2. Google’s BeyondCorp: Google has reinvented its security perimeter around devices through its groundbreaking “BeyondCorp” initiative. They introduced three core principles:

  • Connecting from a particular network must not determine which services you can access.
  • Access to services is granted based on what we know about you and your device.
  •  All access to services must be authenticated, authorized and encrypted.

3. Mirai Botnet: Chris Young of Intel Security, in an opening keynote, showed us how McAfee researchers bought an “off-the-shelf” DVR known to be targeted by Mirai Bonet. Within 60 seconds of connecting it to the Internet, the device was compromised.

4. Cryptographer’s Panel: Adi Shamir, the “S” in RSA, stated "I'm skeptical that Artificial Intelligence (AI) will have much of an impact on security… If you talk about 15 years from now, when AI systems are going to be super intelligent, I can foresee when you give all of the information about cybersecurity to the AI and it will think about it and then say, in a very calm voice, In order to save the internet, I'll have to kill it.”

5. SANS: Four SANS experts took the main stage to talk about the seven most dangerous cyberattacks. Some notable items were: Software developers are not properly validating remote network services they are utilizing and the Internet Storm Center is seeing continuous scanning for vulnerable "nosql" databases. Lastly, there are folks still not changing default passwords.

6. GDPR: General Data Protection Regulation (GDPR) was discussed in a few talks. At a very high level, it states organizations must know what data they have and understand the risk that it poses. Johannes Ulrich, SANS Institute, advised that tokenization for data protection is the best answer. May 2018 is the deadline for companies to adhere to the regulation before they potentially face fines for noncompliance. 

7. Hacking Exposed: The Hacking Exposed presentations by the CrowdStrike folks never disappoint, and this year they featured “Real-World Tradecraft of Bears, Pandas and Kittens.” My favorite hack they demonstrated was the malicious LNK file. This was embedded PowerShell and Payload inside of a Windows shortcut file (LNK). 

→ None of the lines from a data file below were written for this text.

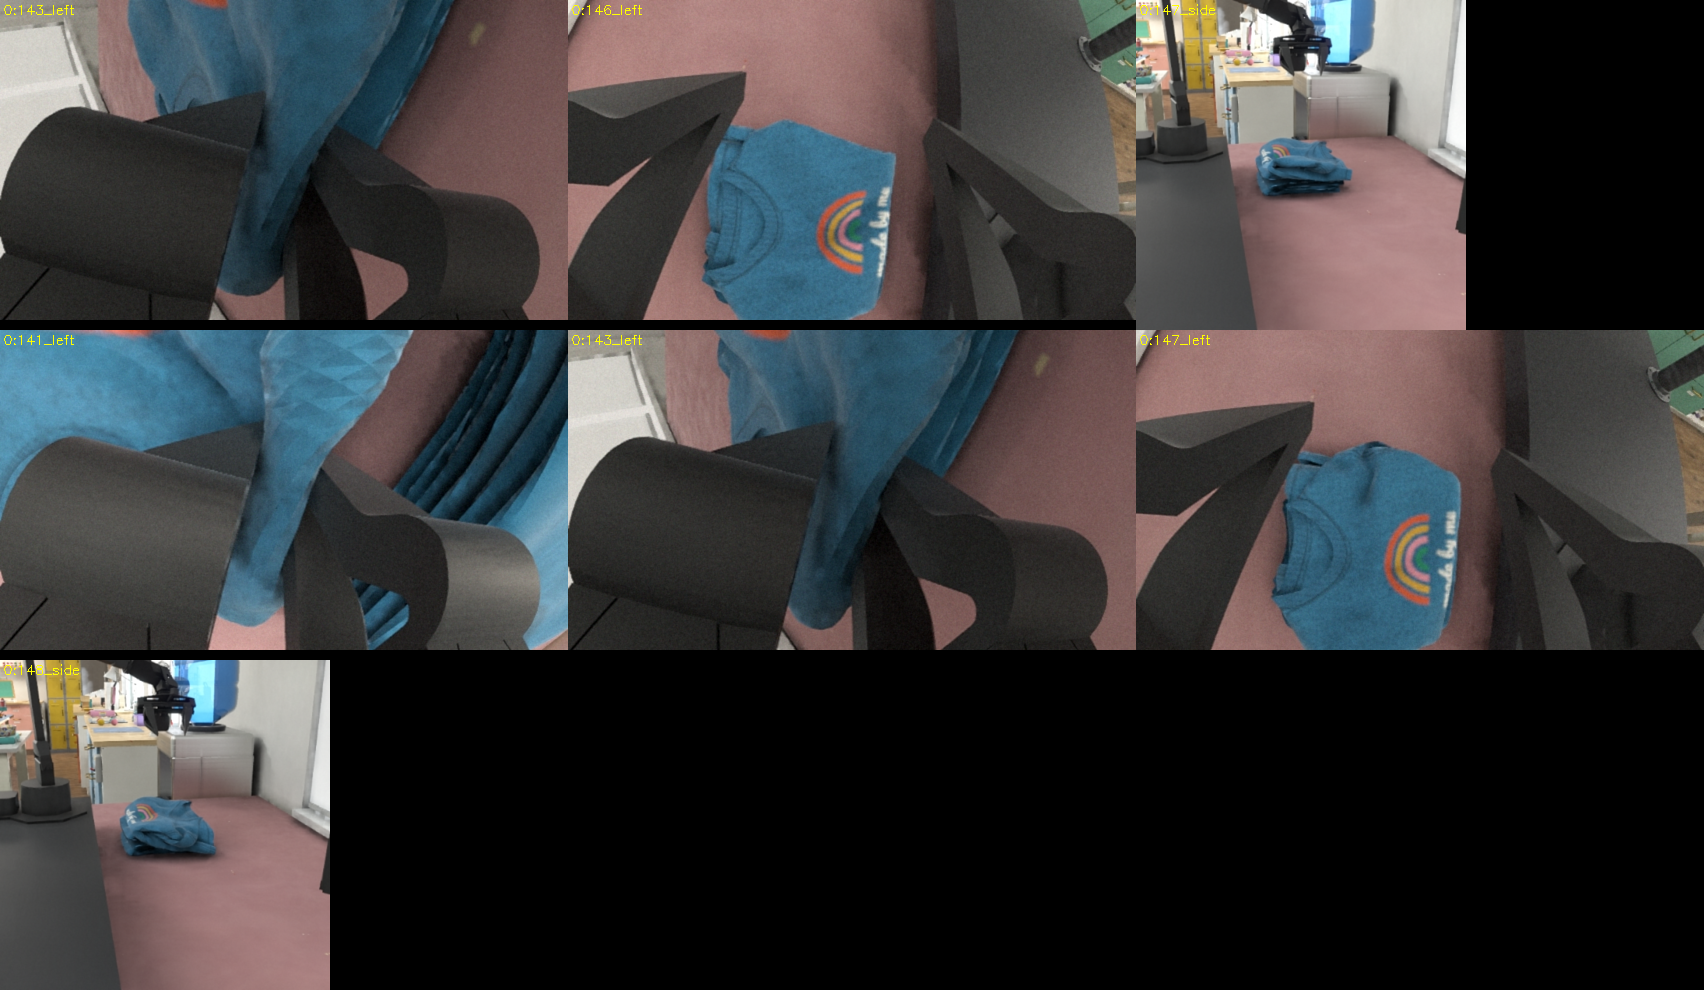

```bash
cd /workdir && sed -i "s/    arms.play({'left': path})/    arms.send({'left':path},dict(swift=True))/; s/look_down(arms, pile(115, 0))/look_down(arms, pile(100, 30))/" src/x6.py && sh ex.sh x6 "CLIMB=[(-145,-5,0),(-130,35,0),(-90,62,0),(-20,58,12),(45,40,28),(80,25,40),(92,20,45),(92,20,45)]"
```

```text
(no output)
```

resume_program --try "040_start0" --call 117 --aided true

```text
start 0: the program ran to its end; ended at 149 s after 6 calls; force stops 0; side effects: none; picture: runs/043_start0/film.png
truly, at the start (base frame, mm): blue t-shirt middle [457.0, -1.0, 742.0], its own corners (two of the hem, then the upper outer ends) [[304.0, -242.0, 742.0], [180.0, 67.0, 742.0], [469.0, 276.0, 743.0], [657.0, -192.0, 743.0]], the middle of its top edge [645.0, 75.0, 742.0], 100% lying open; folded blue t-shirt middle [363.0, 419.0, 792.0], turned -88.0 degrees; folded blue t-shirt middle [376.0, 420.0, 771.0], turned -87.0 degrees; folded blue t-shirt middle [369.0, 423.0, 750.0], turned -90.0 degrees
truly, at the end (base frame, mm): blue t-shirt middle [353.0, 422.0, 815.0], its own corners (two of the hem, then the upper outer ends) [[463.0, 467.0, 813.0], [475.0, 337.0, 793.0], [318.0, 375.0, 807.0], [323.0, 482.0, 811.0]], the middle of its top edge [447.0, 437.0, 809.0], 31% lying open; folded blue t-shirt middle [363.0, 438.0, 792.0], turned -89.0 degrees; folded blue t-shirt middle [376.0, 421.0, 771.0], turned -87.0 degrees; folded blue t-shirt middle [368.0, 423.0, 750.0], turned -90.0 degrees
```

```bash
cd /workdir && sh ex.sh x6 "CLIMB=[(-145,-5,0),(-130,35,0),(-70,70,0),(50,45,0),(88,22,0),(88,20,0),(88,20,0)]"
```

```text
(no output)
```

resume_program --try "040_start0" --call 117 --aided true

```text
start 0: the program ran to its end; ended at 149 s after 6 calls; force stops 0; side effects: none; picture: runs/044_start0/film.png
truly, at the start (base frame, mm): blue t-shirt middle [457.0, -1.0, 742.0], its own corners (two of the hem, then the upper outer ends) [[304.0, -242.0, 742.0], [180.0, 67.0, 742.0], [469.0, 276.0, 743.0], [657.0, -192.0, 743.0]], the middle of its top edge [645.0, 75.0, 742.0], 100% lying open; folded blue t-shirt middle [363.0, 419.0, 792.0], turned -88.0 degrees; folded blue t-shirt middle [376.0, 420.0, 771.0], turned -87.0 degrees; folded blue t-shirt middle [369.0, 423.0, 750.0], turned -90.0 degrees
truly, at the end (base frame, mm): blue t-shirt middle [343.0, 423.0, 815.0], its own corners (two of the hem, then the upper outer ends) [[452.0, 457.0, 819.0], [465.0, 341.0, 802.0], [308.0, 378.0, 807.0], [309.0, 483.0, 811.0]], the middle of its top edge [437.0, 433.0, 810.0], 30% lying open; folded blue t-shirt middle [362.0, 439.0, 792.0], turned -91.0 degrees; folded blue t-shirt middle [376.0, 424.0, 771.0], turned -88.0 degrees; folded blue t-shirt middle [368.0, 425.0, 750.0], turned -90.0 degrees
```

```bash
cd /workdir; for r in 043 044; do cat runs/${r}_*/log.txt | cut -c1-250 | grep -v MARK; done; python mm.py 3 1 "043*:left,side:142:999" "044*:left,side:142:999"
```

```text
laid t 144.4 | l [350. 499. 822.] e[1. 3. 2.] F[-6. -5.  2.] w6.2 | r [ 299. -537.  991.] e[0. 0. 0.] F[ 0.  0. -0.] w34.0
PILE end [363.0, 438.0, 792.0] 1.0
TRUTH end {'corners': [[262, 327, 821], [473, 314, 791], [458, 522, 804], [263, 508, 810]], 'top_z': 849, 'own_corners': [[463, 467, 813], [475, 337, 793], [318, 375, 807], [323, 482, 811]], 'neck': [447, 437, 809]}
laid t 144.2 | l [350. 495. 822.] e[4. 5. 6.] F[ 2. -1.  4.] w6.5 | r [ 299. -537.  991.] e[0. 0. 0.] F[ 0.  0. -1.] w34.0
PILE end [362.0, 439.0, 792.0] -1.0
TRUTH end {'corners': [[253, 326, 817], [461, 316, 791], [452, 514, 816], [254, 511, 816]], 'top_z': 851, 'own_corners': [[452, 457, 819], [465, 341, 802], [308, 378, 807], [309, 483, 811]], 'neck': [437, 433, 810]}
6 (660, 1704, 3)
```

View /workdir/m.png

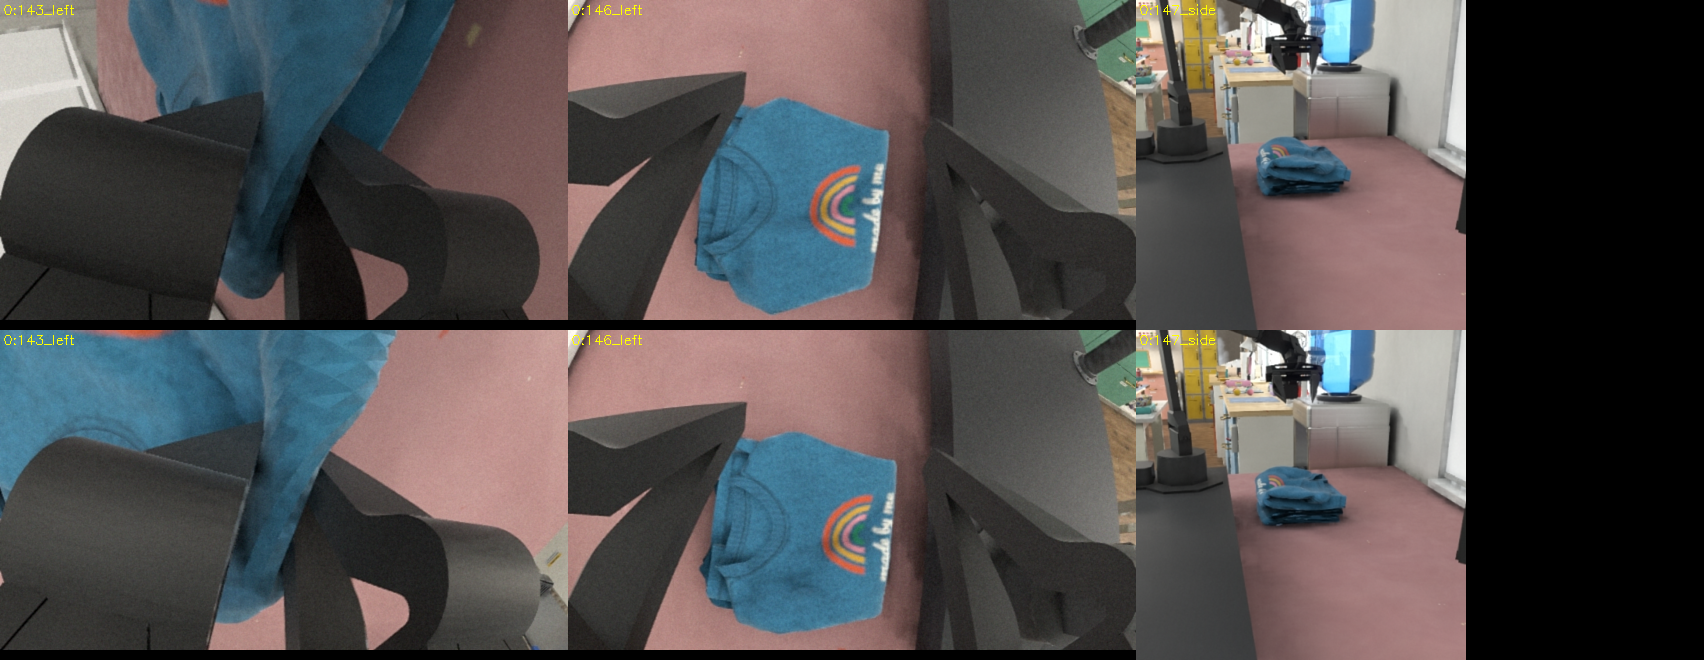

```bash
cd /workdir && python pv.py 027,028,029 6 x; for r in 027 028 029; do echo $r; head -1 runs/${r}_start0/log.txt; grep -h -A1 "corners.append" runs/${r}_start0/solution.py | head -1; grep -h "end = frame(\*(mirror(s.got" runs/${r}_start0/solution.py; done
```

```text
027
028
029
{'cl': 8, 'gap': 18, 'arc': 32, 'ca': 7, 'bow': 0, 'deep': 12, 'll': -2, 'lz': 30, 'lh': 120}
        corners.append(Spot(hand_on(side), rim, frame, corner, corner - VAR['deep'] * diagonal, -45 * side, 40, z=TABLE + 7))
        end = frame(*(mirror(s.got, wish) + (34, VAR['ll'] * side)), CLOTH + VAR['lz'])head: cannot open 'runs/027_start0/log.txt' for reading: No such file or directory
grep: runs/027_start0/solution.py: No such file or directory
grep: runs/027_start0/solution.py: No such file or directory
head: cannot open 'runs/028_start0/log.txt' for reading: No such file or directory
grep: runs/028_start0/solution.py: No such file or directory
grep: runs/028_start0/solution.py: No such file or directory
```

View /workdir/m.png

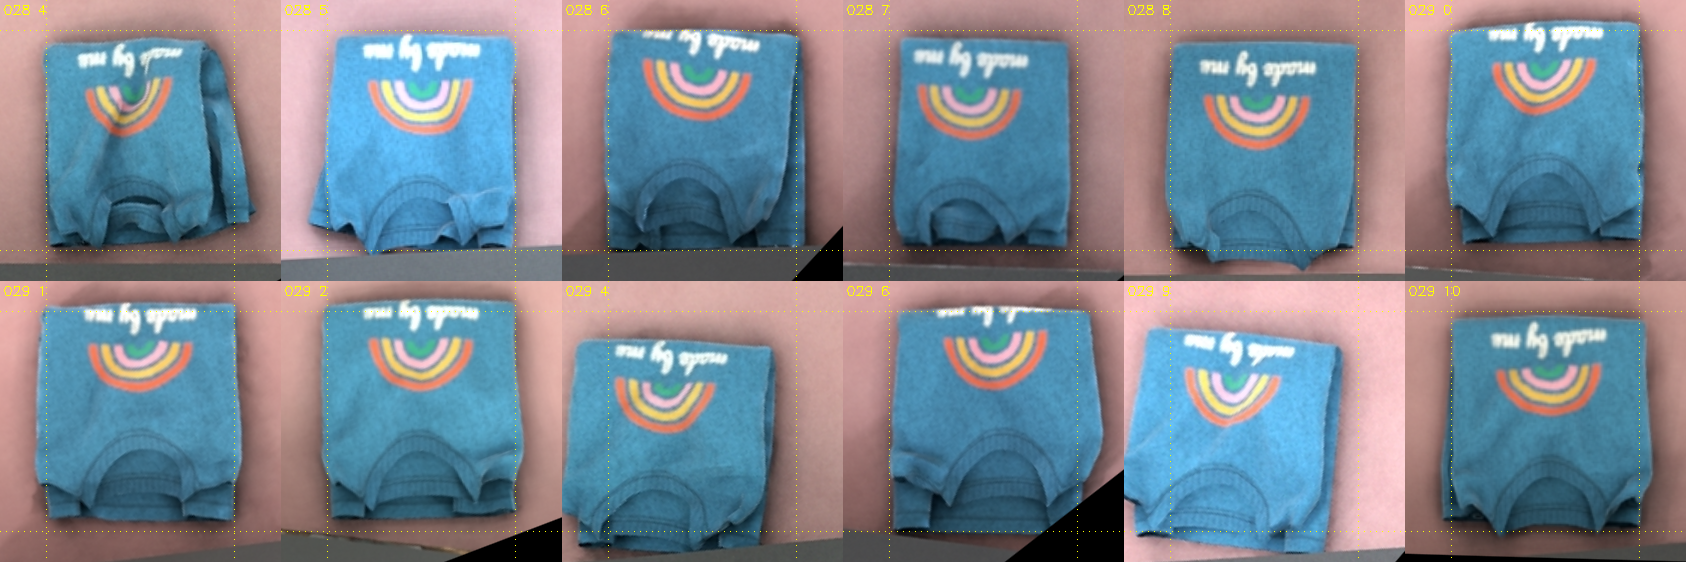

8. Containers: If you are into Containers, Tsvi Korren of Aqua showed us how he jumped out of a Container. If you are wondering what is a container, it’s a form of application deployment that makes a process tree "think" that it has a complete operating system for itself. 

9. Microsoft: Brad Smith of Microsoft noted that 74% of businesses expect to be breached this year and that 90% of intrusions begin with a phishing email. He stated, “every company has at least one person who will click on anything.”

10. DevOps: Josh Corman of Cyber Statecraft Initiative pointed out the need for governance in DevOps. To get his message out he used a great analogy: In the span of two months, two massive earthquakes struck Haiti and Chile. The Haiti earthquake resulted in the loss of 230,000 lives but the more powerful one hit Chile and resulted in the deaths Why is that? Chile planned for disaster by having a robust set of building codes. Haiti has no apparent building code.